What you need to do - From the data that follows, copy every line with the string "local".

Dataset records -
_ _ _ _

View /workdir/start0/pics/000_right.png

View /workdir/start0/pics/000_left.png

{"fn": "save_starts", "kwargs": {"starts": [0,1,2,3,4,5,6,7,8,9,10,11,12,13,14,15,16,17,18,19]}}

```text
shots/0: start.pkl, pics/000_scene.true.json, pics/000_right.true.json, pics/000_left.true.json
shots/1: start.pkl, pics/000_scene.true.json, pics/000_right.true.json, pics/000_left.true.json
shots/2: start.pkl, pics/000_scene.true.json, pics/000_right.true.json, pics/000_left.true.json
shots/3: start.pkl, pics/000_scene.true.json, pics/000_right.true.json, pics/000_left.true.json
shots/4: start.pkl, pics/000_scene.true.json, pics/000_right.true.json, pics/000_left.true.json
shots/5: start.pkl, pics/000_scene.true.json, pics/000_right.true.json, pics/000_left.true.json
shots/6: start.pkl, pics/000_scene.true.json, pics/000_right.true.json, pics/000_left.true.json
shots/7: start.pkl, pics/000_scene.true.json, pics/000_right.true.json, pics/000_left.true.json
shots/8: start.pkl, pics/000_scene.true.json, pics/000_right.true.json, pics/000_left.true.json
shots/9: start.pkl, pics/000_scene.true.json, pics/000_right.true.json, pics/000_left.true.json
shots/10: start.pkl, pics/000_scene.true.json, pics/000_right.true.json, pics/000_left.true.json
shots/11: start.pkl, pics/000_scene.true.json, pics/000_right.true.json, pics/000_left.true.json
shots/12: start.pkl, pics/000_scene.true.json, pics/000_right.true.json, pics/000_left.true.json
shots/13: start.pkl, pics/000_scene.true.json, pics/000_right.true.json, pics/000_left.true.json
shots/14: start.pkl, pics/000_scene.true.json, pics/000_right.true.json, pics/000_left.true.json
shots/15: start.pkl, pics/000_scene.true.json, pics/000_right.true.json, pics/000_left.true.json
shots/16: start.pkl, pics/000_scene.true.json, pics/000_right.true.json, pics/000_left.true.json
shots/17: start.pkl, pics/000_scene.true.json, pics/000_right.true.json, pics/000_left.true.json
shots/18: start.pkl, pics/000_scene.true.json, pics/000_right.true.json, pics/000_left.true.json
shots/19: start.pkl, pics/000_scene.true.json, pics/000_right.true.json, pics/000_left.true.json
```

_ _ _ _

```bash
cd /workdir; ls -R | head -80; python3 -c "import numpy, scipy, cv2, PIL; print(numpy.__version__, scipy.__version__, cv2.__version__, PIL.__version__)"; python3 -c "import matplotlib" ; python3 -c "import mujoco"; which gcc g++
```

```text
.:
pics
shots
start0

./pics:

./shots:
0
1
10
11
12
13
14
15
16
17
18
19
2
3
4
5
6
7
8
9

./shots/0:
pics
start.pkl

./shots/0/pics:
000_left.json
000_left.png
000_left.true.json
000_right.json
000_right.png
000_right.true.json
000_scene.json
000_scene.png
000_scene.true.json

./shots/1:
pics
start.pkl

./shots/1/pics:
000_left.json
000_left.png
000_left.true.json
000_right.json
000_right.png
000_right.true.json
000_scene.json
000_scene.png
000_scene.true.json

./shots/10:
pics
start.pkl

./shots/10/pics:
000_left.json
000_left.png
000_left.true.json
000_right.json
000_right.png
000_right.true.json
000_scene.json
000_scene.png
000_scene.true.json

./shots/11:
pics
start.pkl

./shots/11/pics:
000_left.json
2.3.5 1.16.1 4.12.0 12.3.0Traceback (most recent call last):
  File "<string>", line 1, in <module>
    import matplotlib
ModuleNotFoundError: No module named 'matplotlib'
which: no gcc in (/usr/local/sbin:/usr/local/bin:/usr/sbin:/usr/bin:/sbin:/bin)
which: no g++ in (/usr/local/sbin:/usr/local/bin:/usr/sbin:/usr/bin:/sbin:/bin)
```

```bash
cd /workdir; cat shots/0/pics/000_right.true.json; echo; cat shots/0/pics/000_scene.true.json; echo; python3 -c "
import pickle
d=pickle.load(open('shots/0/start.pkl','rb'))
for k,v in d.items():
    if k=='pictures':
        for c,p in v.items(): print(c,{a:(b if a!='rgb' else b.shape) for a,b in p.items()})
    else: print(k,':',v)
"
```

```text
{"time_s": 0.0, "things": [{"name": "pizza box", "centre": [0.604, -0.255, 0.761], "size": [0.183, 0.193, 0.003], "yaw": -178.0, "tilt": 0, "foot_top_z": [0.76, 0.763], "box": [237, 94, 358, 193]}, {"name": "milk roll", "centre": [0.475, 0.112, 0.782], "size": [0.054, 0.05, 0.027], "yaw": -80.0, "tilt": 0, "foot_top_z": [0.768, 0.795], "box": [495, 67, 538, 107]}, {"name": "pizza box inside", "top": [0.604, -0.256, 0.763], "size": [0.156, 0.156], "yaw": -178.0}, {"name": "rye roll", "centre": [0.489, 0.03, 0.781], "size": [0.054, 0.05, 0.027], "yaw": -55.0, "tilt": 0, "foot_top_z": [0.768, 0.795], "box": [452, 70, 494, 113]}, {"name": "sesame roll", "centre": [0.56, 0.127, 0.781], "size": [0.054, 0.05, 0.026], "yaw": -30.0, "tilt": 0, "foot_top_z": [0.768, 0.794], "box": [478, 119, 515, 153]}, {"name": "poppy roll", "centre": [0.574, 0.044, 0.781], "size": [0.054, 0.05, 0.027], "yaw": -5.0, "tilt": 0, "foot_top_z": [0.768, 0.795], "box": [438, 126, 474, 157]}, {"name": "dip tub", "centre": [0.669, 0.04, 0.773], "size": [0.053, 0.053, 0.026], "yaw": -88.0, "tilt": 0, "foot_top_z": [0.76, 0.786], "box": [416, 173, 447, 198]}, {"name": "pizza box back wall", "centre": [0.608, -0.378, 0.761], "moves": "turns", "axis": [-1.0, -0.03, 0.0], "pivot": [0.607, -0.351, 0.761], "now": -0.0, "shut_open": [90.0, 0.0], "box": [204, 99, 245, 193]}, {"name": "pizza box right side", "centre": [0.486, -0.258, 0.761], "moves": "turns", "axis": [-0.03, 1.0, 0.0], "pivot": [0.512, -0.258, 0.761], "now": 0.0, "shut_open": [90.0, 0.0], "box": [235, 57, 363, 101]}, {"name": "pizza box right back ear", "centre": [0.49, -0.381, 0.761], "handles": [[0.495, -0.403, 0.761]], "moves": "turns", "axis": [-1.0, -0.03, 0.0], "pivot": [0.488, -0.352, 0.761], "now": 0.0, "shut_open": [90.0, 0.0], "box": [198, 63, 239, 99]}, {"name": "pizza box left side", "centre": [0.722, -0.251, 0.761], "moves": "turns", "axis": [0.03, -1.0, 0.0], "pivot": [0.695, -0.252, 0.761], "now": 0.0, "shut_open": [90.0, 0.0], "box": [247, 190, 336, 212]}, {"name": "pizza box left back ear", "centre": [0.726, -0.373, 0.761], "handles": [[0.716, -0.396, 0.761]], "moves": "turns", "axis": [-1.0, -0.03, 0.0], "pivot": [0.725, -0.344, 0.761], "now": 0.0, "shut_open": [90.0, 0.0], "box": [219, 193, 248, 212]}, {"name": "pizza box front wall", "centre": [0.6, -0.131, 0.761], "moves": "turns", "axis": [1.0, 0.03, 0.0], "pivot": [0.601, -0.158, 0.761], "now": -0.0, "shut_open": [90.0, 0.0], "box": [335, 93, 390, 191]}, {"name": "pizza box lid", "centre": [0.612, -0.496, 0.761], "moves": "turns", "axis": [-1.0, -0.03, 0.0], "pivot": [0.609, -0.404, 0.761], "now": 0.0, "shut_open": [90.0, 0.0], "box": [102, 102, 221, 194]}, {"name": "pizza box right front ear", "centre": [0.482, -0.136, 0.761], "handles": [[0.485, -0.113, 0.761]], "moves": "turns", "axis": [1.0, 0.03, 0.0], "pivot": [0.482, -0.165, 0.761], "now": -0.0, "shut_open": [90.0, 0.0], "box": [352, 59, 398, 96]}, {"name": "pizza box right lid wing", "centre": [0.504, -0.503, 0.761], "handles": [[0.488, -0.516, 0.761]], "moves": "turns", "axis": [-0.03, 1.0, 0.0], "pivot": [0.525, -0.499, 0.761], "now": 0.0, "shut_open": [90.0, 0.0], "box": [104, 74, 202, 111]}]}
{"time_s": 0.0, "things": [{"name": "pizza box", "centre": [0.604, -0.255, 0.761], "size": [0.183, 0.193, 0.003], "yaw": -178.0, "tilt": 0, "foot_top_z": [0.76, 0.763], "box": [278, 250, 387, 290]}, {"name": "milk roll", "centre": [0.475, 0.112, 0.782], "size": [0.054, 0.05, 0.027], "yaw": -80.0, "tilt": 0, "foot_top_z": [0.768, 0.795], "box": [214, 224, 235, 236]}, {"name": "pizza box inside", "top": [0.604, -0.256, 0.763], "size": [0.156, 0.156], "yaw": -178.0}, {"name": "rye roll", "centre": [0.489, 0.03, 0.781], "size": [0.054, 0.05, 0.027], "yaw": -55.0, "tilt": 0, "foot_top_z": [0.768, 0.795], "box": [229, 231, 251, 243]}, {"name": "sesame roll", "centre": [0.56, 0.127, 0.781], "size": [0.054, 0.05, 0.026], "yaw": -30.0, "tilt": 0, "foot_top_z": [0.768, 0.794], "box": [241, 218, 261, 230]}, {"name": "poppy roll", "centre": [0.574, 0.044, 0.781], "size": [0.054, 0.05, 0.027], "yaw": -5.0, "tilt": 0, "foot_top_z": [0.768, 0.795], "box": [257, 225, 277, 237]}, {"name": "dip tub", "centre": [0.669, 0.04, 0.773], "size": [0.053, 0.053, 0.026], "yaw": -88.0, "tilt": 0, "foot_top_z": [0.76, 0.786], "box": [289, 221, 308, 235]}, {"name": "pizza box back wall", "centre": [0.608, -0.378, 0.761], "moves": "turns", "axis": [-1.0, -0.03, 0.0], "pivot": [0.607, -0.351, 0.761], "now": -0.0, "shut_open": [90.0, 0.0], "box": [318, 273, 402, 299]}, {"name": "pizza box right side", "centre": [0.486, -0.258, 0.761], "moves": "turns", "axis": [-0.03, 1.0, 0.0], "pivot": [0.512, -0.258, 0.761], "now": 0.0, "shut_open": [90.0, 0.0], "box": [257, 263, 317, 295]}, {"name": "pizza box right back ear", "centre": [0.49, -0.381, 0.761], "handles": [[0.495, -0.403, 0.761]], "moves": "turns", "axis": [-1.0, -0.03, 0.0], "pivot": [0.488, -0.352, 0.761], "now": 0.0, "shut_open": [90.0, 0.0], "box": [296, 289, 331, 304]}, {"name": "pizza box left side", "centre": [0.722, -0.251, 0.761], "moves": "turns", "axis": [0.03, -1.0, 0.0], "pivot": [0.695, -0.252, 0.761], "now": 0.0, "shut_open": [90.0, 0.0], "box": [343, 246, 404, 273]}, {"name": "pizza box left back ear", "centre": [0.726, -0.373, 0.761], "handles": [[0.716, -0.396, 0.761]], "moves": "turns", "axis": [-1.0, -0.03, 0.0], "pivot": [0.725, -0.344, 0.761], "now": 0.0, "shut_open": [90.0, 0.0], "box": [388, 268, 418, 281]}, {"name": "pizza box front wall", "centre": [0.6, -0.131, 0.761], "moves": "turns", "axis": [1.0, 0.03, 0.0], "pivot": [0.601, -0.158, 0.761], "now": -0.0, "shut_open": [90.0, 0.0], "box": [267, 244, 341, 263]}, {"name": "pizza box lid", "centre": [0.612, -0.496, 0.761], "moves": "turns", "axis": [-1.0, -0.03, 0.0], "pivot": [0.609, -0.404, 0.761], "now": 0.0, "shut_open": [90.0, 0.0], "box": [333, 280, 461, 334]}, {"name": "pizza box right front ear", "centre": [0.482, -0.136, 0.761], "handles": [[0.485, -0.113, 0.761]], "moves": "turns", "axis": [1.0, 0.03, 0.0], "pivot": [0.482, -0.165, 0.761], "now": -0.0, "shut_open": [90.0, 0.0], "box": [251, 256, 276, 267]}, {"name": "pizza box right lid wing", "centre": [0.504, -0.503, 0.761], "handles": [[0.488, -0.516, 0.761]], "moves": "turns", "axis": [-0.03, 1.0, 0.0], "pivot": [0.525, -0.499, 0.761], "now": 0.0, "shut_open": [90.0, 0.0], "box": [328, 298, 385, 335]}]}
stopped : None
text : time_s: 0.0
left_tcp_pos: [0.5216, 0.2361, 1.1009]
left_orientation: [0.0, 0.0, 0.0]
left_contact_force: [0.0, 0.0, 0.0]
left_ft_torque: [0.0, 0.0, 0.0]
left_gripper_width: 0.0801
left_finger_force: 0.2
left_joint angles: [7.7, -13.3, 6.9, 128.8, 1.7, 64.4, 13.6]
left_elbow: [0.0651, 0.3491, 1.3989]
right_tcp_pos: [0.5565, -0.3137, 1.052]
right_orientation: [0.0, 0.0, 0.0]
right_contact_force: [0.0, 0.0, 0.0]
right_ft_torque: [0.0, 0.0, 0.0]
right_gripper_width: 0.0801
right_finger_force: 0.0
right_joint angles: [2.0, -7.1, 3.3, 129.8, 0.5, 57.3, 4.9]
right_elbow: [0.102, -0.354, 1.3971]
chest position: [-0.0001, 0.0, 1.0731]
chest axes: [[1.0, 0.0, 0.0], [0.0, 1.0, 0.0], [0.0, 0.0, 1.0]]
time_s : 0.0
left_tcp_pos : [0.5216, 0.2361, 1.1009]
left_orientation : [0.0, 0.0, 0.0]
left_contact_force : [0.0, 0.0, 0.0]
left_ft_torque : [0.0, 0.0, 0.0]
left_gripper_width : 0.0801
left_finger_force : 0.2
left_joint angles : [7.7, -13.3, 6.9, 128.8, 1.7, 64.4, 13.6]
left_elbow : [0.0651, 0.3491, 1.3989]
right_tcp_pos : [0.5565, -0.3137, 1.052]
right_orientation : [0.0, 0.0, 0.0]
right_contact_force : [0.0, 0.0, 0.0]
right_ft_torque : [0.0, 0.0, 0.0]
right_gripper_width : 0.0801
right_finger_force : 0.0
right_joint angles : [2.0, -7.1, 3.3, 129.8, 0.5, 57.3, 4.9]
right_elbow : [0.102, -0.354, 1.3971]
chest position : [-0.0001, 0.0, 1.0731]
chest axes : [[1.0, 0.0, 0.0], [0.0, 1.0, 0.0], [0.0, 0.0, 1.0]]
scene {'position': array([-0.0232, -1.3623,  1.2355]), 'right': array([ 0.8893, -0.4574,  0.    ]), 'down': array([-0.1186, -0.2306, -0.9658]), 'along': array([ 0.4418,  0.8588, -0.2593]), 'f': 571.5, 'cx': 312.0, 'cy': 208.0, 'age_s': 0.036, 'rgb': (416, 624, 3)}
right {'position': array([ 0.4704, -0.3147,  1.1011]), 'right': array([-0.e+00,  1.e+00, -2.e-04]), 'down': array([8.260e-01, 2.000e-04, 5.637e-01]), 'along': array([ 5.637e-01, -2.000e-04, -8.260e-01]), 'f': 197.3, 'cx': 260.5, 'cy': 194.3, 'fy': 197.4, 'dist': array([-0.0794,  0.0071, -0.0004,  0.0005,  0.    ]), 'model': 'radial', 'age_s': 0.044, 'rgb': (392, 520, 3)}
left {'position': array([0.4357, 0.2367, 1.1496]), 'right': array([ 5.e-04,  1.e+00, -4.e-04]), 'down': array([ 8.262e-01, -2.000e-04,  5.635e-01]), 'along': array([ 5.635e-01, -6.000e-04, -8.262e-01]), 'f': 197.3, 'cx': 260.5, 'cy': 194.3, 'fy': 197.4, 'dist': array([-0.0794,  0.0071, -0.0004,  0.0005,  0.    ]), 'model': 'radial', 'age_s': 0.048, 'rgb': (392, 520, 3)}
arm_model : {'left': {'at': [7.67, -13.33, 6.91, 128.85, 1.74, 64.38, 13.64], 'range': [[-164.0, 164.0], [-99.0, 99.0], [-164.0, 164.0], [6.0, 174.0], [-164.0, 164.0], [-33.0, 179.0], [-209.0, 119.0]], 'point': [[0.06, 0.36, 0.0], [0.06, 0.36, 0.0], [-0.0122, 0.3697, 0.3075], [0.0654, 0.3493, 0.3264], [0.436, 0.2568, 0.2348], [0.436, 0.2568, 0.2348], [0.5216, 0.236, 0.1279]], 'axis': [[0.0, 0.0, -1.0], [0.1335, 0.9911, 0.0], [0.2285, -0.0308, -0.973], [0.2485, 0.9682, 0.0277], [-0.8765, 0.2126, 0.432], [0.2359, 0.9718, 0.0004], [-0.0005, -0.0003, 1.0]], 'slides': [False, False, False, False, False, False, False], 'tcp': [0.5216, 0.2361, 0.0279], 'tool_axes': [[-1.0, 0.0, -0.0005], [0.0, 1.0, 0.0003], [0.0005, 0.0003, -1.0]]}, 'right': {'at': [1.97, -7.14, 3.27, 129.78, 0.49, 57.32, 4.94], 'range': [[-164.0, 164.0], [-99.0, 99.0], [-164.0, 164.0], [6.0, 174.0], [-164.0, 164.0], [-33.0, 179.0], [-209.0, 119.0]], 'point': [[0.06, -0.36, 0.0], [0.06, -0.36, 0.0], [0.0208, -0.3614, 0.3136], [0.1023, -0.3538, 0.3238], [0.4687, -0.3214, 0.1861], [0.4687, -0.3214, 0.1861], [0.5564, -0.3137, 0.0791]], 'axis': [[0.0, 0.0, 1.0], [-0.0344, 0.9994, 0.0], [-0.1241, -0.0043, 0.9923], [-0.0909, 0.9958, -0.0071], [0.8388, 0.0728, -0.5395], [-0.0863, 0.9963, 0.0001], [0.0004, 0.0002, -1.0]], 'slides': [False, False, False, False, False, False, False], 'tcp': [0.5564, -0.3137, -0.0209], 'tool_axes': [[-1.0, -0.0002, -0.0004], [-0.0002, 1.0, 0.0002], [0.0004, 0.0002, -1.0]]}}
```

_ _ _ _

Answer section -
which: no gcc in (/usr/local/sbin:/usr/local/bin:/usr/sbin:/usr/bin:/sbin:/bin)
which: no g++ in (/usr/local/sbin:/usr/local/bin:/usr/sbin:/usr/bin:/sbin:/bin)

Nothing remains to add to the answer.